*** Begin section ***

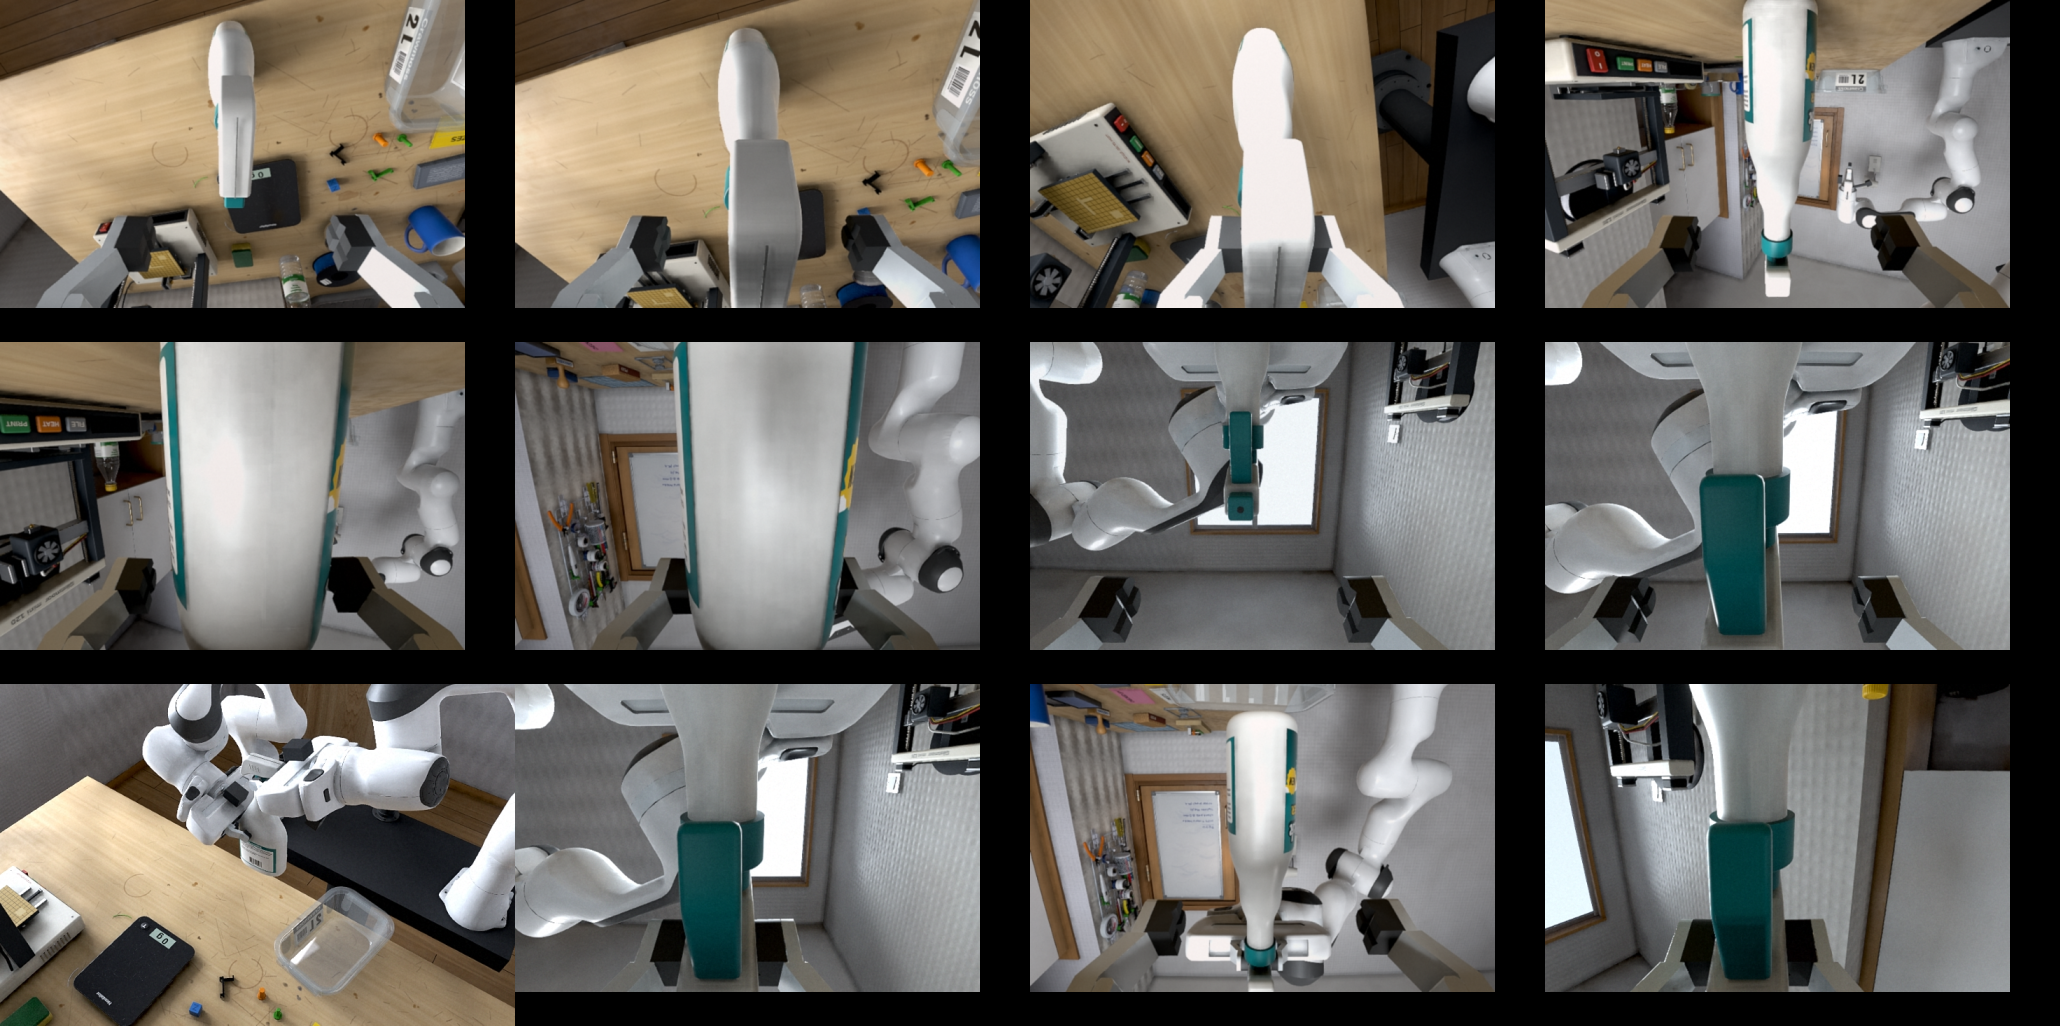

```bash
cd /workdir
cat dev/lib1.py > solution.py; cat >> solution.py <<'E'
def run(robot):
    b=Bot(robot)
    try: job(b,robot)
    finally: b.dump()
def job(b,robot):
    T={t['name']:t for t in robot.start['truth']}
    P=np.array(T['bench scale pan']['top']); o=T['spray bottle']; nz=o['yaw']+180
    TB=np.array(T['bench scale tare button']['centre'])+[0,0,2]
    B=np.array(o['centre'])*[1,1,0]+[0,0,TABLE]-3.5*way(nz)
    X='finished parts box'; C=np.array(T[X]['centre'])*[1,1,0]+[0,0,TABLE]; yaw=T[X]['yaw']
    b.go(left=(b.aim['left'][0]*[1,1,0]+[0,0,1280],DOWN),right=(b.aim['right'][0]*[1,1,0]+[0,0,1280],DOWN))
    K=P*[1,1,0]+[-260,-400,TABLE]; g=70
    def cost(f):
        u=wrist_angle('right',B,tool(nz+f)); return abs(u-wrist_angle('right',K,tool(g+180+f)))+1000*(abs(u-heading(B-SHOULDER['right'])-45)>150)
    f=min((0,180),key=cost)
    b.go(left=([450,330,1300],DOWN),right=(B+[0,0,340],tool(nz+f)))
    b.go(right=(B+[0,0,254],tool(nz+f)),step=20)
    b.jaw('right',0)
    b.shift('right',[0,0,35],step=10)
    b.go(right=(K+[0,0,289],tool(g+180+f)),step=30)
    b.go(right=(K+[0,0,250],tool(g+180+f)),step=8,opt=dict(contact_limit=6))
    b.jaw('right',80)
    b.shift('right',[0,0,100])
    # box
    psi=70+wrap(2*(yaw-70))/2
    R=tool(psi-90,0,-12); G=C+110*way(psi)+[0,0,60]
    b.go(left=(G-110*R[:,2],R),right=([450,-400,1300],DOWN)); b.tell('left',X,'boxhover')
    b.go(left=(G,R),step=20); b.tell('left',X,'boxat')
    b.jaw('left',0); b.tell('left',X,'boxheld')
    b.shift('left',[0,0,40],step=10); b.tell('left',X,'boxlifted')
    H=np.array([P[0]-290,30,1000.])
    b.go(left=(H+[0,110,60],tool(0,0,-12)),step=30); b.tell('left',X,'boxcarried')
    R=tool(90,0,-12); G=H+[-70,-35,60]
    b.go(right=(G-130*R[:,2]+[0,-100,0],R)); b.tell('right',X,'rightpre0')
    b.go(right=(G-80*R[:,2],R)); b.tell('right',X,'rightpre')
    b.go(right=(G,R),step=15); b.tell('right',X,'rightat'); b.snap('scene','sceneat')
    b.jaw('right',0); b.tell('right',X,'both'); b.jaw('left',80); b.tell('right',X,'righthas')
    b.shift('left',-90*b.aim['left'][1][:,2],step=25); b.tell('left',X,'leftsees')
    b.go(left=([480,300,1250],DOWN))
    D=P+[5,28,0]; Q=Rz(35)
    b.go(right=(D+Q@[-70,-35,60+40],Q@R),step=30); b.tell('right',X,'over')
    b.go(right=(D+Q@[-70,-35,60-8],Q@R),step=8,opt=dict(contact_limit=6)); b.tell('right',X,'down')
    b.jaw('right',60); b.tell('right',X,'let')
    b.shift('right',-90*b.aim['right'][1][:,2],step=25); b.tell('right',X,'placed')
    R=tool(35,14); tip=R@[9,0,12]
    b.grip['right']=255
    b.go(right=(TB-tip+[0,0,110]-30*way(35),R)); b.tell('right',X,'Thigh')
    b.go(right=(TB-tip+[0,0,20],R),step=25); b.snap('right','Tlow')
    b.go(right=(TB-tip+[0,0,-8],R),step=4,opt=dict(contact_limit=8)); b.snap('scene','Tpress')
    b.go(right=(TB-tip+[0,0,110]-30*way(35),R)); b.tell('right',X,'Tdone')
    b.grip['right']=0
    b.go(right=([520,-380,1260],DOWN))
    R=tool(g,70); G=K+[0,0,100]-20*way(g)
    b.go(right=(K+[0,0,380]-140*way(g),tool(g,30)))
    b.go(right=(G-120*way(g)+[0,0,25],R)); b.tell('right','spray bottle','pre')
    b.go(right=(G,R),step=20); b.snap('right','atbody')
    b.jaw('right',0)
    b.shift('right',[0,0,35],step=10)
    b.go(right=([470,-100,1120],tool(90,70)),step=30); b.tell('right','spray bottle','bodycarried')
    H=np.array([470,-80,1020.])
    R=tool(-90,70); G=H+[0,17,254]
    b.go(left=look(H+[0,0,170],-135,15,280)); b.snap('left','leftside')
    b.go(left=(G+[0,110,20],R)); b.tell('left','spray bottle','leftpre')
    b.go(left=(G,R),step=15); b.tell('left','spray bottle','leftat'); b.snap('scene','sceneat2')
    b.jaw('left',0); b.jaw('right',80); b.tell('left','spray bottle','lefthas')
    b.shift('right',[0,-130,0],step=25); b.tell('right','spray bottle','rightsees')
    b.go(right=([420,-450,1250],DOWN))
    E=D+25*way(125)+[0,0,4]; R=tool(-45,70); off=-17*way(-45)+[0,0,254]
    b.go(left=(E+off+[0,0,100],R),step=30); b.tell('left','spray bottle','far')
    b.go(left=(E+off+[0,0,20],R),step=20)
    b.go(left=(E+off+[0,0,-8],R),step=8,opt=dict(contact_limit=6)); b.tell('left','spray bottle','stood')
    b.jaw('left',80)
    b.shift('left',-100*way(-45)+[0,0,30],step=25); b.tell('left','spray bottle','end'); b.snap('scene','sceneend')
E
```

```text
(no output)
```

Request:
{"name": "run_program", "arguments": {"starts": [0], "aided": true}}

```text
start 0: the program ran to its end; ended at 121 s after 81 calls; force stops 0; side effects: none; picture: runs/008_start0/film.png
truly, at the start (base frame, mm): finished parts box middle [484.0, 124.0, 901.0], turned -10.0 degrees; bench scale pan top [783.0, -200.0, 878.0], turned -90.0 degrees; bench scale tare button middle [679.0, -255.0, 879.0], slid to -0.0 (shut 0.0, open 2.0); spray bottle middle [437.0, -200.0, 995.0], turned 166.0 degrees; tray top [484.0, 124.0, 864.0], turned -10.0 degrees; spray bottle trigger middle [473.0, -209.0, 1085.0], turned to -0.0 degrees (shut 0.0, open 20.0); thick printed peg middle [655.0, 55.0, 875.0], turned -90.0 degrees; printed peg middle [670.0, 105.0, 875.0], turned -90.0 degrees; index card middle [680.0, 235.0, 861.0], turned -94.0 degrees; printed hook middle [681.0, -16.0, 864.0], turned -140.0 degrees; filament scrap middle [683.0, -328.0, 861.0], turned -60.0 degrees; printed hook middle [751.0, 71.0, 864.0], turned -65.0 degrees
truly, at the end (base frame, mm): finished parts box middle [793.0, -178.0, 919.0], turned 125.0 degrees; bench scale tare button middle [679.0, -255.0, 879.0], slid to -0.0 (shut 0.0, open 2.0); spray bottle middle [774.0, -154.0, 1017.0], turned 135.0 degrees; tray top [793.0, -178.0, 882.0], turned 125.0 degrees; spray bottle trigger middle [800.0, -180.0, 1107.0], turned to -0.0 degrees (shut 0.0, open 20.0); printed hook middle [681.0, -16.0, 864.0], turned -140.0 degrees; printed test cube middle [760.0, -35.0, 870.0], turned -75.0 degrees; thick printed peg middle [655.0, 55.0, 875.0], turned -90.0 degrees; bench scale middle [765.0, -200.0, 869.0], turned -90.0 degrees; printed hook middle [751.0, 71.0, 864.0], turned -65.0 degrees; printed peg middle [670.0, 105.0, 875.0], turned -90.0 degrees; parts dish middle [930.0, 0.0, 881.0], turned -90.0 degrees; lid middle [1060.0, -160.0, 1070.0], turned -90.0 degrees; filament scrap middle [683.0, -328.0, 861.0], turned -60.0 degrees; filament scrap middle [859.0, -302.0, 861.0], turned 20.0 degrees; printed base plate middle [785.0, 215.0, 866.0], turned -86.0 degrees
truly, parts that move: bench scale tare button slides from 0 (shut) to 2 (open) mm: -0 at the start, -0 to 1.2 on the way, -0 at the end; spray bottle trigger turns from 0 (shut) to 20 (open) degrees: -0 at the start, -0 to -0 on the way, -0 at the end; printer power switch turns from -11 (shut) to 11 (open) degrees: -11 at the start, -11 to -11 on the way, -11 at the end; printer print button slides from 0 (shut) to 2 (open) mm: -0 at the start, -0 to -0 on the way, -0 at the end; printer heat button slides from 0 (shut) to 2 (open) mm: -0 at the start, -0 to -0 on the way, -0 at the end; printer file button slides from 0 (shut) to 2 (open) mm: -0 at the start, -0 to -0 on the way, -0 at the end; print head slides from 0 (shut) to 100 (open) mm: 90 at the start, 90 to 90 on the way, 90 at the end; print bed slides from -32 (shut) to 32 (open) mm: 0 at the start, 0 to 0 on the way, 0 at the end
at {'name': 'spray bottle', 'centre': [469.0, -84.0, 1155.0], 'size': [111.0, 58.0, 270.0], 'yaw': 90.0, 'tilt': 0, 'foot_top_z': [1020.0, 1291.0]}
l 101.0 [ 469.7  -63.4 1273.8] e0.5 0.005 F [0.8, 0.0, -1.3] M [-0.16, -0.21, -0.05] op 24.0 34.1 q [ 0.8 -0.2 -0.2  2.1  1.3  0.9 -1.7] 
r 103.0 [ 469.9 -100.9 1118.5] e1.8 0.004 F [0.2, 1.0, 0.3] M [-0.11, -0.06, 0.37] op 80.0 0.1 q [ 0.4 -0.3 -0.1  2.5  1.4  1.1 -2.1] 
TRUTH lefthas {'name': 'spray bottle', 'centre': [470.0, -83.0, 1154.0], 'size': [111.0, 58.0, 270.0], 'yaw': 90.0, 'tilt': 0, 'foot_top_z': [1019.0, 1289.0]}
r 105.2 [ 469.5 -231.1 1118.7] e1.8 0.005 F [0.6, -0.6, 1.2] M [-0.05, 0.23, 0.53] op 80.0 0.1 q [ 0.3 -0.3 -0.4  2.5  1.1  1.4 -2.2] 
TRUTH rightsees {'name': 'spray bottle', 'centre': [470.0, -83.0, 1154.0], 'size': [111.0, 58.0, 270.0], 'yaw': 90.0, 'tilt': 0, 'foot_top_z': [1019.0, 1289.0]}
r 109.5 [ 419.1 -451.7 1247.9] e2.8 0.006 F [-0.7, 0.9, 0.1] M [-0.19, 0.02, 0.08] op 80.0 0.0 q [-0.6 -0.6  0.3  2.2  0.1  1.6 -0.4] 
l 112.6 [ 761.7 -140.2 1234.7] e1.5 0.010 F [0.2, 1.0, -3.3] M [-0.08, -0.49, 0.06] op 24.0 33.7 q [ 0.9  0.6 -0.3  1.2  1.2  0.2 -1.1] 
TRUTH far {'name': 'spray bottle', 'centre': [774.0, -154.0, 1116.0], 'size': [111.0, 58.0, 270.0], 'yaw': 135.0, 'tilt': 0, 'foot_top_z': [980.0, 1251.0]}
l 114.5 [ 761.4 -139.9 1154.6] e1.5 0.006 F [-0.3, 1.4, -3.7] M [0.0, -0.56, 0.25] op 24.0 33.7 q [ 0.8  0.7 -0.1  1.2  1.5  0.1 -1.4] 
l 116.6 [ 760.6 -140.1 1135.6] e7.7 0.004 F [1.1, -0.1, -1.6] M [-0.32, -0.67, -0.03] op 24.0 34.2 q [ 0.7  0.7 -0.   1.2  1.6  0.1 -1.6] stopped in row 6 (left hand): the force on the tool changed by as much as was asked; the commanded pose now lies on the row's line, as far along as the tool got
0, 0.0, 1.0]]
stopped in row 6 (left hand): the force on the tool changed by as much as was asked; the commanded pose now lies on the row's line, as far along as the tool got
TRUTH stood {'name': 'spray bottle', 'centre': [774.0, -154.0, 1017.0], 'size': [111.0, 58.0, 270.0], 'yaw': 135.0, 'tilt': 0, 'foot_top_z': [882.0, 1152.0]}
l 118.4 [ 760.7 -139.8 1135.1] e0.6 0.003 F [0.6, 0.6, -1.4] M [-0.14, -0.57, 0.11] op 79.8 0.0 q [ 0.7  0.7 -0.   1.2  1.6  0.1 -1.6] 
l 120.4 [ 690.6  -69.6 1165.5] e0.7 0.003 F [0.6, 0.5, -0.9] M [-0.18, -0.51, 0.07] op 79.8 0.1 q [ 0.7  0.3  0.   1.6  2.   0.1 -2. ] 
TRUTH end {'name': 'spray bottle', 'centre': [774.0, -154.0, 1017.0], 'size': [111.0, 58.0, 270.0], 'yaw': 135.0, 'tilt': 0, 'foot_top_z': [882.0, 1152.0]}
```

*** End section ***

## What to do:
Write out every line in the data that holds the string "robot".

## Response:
def run(robot):
    b=Bot(robot)
    try: job(b,robot)
def job(b,robot):
    T={t['name']:t for t in robot.start['truth']}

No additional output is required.